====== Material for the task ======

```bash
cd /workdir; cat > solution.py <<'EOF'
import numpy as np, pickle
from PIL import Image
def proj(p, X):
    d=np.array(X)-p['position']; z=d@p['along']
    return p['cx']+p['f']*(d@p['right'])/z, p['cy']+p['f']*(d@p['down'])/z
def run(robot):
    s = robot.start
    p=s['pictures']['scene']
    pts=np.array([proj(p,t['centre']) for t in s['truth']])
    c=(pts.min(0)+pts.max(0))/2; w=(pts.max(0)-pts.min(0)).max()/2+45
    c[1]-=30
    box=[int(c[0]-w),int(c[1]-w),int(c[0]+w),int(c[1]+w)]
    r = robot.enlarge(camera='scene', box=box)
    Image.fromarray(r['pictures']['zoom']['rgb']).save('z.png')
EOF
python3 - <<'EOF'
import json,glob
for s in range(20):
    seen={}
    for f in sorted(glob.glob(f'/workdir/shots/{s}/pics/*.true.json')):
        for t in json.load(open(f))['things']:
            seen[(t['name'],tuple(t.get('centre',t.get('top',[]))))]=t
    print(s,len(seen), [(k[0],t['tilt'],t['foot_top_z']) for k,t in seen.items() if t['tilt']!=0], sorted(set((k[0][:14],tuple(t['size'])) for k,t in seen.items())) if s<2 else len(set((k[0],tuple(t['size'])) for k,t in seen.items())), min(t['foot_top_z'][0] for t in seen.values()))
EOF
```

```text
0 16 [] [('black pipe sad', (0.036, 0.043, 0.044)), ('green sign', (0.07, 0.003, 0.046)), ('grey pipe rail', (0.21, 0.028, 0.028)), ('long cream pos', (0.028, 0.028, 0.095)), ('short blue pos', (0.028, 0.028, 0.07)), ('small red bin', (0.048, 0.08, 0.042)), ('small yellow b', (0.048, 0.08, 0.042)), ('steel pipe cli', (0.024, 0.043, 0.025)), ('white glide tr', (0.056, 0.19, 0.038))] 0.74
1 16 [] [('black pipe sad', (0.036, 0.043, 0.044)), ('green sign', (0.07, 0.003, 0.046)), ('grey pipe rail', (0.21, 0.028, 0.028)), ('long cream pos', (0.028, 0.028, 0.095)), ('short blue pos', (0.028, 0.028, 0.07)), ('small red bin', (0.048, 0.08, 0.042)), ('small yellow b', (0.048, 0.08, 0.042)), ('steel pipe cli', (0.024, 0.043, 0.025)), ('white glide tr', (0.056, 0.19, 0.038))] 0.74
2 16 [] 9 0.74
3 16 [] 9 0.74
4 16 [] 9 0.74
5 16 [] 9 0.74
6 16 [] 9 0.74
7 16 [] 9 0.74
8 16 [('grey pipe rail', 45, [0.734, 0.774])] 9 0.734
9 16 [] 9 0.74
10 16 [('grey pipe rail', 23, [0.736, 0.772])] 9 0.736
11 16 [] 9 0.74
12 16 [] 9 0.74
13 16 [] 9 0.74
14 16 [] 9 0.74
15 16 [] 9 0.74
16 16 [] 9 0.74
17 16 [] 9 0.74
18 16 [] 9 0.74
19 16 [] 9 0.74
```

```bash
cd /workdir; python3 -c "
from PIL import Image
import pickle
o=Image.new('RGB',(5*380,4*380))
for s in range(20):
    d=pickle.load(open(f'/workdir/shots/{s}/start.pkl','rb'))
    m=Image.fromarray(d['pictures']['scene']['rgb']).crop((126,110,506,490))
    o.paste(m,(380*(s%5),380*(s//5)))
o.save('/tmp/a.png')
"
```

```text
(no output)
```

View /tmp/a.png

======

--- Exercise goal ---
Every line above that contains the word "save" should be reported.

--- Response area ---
    Image.fromarray(r['pictures']['zoom']['rgb']).save('z.png')
o.save('/tmp/a.png')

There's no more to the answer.